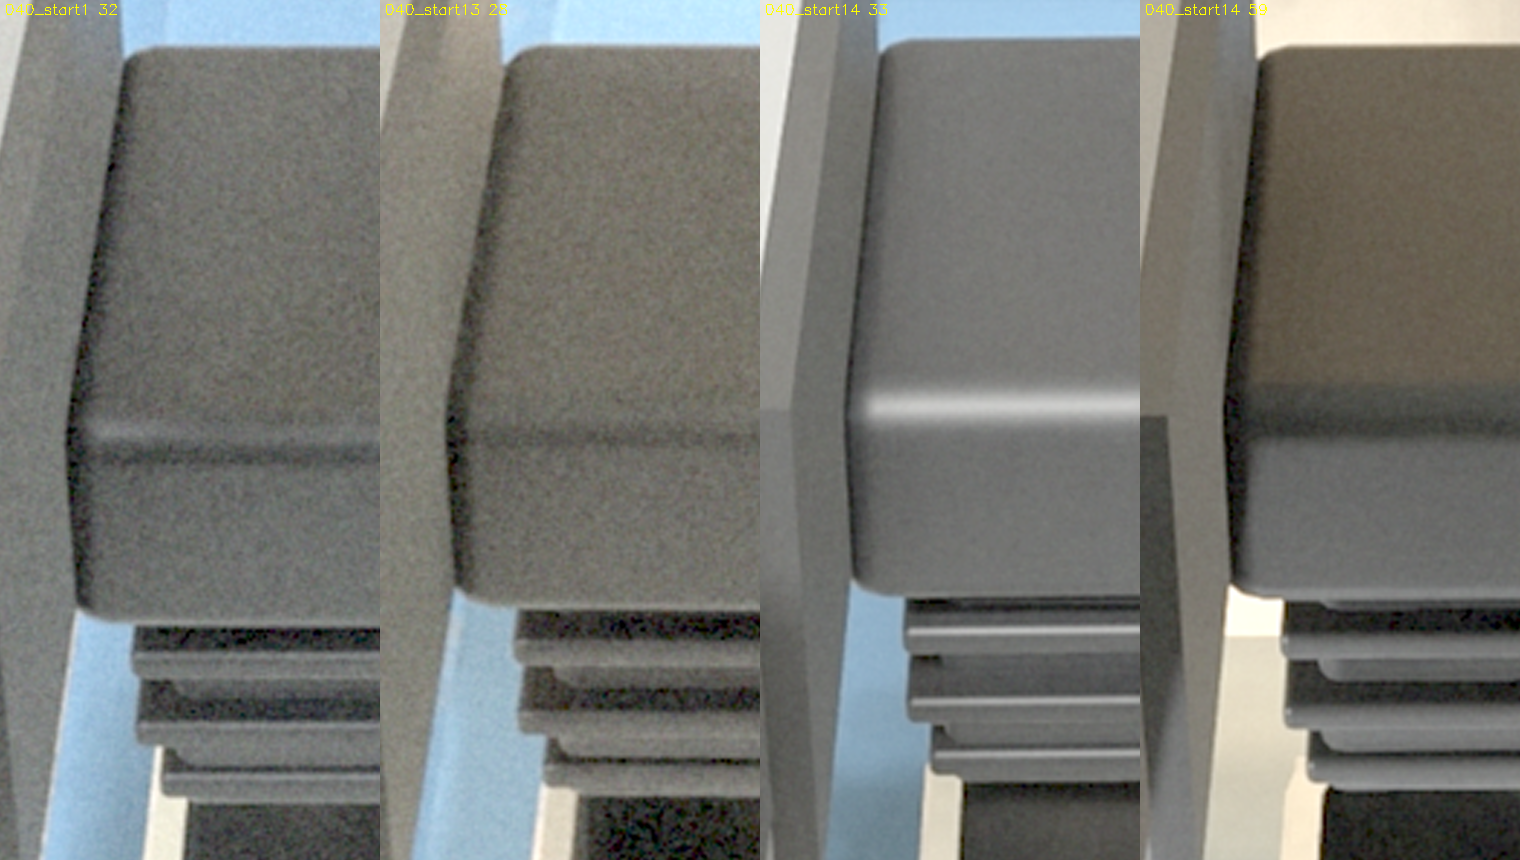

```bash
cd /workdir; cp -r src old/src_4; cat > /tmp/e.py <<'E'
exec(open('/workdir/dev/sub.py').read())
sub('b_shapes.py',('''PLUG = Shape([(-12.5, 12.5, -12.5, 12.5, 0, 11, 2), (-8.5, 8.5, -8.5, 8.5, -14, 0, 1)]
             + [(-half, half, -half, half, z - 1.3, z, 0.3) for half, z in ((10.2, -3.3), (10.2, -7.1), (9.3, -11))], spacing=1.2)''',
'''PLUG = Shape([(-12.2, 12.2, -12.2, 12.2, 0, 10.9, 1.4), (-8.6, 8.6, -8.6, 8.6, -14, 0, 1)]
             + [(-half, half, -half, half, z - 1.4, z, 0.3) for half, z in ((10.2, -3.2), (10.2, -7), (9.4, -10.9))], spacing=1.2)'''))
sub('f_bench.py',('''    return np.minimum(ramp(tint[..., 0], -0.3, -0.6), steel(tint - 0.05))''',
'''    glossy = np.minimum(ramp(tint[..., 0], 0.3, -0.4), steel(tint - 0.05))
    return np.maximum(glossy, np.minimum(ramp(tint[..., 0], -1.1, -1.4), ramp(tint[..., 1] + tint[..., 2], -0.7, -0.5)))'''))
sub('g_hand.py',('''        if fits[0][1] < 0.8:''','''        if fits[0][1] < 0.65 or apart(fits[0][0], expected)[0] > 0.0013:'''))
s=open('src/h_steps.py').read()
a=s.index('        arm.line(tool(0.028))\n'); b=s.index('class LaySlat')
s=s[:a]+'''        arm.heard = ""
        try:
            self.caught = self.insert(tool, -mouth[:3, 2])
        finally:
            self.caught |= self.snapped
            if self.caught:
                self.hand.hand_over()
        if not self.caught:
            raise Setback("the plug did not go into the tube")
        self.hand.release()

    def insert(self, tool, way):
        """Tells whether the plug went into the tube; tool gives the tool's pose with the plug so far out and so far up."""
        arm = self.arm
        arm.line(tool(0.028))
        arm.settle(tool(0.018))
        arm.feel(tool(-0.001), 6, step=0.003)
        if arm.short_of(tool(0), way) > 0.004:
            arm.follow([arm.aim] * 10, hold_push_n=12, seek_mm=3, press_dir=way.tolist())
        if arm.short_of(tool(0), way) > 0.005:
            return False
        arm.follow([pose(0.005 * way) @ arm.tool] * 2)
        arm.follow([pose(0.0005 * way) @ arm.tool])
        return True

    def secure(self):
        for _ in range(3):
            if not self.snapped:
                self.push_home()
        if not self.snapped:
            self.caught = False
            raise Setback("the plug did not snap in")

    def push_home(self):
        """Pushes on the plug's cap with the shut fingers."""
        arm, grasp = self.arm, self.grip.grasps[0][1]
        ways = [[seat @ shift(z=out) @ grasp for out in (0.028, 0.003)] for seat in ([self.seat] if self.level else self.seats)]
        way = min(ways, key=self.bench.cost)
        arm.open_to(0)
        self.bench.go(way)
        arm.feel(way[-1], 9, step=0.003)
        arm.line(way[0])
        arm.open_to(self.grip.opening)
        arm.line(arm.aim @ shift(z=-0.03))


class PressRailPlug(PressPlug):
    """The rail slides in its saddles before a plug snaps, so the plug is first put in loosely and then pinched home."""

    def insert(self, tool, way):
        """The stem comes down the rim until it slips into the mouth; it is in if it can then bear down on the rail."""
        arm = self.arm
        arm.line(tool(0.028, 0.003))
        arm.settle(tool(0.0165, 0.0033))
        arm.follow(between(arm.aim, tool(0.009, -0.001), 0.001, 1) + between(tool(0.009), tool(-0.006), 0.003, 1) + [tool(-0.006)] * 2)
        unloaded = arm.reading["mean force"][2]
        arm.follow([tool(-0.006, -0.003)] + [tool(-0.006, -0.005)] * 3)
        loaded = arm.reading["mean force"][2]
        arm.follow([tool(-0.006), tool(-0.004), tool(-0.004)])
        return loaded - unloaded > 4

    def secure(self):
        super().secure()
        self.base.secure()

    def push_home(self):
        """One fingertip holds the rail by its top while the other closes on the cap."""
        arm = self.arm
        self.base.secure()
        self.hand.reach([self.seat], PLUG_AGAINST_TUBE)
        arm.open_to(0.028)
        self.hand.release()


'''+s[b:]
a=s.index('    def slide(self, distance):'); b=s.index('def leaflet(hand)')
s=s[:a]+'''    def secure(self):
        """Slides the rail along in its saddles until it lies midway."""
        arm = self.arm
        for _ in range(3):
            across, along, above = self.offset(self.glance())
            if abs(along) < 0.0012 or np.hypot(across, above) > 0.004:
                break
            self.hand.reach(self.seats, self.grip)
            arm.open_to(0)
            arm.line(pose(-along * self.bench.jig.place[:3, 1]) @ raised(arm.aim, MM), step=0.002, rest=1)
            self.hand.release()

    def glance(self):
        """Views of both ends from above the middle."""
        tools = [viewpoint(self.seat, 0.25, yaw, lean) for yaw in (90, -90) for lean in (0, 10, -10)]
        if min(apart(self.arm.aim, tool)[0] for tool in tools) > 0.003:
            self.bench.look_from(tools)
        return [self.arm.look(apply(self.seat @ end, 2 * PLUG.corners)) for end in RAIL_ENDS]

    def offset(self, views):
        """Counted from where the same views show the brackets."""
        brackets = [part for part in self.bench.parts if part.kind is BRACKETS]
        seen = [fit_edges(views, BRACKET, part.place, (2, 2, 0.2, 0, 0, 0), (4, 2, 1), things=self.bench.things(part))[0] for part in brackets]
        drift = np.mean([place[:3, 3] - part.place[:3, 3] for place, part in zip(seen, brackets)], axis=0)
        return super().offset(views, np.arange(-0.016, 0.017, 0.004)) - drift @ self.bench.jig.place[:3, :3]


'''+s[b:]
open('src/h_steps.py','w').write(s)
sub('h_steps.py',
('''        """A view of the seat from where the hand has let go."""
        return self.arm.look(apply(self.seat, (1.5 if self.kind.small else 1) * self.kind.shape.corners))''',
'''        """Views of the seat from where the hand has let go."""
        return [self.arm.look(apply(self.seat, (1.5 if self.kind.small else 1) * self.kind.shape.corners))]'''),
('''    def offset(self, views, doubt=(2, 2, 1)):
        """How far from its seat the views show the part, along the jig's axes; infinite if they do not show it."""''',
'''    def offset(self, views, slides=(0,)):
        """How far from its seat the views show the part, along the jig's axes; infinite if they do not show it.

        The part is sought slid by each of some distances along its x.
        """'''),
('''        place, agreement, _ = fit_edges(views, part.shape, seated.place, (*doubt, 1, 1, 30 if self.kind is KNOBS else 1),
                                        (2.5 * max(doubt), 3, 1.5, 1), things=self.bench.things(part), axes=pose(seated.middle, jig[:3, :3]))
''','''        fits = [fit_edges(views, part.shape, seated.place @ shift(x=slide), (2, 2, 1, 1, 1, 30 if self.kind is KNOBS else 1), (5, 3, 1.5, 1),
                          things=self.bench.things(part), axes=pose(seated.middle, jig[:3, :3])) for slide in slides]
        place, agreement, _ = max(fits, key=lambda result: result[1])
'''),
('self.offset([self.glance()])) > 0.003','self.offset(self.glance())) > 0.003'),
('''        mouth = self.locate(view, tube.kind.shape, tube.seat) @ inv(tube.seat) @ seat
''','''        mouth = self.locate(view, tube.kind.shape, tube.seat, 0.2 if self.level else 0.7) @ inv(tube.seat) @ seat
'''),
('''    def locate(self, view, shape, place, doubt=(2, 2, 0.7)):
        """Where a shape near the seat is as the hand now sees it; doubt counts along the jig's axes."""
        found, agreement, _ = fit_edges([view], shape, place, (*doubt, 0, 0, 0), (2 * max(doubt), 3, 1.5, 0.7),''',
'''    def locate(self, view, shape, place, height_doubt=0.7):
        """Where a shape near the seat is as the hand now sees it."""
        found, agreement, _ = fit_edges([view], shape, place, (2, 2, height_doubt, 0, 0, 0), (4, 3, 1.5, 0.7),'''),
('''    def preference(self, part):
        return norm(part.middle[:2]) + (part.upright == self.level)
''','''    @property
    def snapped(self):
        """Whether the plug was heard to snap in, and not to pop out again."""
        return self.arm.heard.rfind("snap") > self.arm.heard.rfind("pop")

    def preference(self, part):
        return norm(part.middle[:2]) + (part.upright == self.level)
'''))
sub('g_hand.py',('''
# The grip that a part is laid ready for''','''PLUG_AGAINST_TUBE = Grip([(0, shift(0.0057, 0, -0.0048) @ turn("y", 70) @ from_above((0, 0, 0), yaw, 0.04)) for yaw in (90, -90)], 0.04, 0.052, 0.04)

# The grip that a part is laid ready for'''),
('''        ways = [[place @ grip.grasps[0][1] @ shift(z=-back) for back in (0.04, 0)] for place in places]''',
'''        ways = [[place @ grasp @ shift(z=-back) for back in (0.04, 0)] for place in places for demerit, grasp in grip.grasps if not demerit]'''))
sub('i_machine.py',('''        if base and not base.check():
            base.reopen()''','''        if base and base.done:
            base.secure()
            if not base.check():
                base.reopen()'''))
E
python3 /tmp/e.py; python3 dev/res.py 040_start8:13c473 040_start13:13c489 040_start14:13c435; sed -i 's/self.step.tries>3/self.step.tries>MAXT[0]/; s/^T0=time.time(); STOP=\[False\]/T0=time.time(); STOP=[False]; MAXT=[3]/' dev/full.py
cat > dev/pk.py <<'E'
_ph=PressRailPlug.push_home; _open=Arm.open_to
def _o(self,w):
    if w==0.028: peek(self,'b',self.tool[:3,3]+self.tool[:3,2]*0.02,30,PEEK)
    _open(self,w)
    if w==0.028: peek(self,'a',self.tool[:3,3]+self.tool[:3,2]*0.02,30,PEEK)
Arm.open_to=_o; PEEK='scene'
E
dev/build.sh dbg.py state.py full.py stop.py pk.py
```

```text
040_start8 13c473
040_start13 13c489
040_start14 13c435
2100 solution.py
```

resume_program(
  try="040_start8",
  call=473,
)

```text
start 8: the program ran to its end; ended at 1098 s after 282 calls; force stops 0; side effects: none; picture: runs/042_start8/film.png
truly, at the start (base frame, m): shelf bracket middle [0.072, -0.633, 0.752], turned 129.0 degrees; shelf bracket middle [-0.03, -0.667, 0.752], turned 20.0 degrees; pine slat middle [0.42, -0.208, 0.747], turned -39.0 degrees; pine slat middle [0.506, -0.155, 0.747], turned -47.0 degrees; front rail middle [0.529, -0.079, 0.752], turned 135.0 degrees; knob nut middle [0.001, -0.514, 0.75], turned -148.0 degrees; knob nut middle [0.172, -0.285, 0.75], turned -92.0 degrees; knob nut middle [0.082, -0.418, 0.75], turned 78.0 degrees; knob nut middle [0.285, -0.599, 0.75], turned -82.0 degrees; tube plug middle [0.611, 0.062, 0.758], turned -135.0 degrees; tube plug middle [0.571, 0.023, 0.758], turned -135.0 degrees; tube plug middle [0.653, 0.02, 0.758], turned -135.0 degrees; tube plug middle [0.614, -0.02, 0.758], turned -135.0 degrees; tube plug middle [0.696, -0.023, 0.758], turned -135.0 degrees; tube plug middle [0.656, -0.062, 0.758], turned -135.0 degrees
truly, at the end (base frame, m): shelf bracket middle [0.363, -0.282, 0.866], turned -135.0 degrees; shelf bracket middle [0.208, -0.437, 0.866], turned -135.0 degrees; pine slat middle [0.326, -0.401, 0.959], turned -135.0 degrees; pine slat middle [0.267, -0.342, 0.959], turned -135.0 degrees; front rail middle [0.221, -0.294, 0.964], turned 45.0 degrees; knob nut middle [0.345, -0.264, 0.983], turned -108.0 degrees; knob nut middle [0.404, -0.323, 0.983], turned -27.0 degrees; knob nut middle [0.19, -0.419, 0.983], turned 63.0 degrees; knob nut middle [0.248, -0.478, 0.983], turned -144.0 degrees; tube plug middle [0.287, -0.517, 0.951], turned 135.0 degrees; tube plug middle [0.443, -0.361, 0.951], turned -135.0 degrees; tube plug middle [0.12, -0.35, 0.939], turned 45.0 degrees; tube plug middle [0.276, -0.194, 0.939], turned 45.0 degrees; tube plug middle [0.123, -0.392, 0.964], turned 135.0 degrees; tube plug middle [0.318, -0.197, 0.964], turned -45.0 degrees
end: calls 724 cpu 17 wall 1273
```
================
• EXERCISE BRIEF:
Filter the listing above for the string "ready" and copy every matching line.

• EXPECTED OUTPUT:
# The grip that a part is laid ready for''','''PLUG_AGAINST_TUBE = Grip([(0, shift(0.0057, 0, -0.0048) @ turn("y", 70) @ from_above((0, 0, 0), yaw, 0.04)) for yaw in (90, -90)], 0.04, 0.052, 0.04)
# The grip that a part is laid ready for'''),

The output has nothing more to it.